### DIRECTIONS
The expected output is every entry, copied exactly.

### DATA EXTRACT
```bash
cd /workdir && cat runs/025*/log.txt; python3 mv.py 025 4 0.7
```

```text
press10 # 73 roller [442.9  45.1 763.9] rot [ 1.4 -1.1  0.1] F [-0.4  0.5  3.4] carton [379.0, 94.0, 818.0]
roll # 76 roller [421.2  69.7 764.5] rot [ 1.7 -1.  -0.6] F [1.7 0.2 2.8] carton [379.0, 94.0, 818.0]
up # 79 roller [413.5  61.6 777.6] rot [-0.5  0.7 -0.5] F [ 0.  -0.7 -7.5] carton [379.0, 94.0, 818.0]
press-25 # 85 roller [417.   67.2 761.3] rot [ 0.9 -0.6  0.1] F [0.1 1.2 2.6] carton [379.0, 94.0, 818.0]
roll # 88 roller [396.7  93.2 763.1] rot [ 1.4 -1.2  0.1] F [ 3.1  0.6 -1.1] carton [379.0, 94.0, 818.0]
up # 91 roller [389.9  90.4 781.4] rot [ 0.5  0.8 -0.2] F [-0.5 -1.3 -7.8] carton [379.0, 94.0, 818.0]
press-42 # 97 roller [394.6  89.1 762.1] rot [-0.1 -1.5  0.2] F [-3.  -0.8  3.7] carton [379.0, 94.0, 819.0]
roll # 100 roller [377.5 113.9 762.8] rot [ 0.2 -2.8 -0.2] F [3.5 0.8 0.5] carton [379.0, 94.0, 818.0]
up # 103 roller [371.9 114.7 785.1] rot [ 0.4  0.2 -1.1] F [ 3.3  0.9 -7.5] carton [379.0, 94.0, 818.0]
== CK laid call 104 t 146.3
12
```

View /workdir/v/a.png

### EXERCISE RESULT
```bash
cd /workdir && cat runs/025*/log.txt; python3 mv.py 025 4 0.7
```

```text
press10 # 73 roller [442.9  45.1 763.9] rot [ 1.4 -1.1  0.1] F [-0.4  0.5  3.4] carton [379.0, 94.0, 818.0]
roll # 76 roller [421.2  69.7 764.5] rot [ 1.7 -1.  -0.6] F [1.7 0.2 2.8] carton [379.0, 94.0, 818.0]
up # 79 roller [413.5  61.6 777.6] rot [-0.5  0.7 -0.5] F [ 0.  -0.7 -7.5] carton [379.0, 94.0, 818.0]
press-25 # 85 roller [417.   67.2 761.3] rot [ 0.9 -0.6  0.1] F [0.1 1.2 2.6] carton [379.0, 94.0, 818.0]
roll # 88 roller [396.7  93.2 763.1] rot [ 1.4 -1.2  0.1] F [ 3.1  0.6 -1.1] carton [379.0, 94.0, 818.0]
up # 91 roller [389.9  90.4 781.4] rot [ 0.5  0.8 -0.2] F [-0.5 -1.3 -7.8] carton [379.0, 94.0, 818.0]
press-42 # 97 roller [394.6  89.1 762.1] rot [-0.1 -1.5  0.2] F [-3.  -0.8  3.7] carton [379.0, 94.0, 819.0]
roll # 100 roller [377.5 113.9 762.8] rot [ 0.2 -2.8 -0.2] F [3.5 0.8 0.5] carton [379.0, 94.0, 818.0]
up # 103 roller [371.9 114.7 785.1] rot [ 0.4  0.2 -1.1] F [ 3.3  0.9 -7.5] carton [379.0, 94.0, 818.0]
== CK laid call 104 t 146.3
12
```

View /workdir/v/a.png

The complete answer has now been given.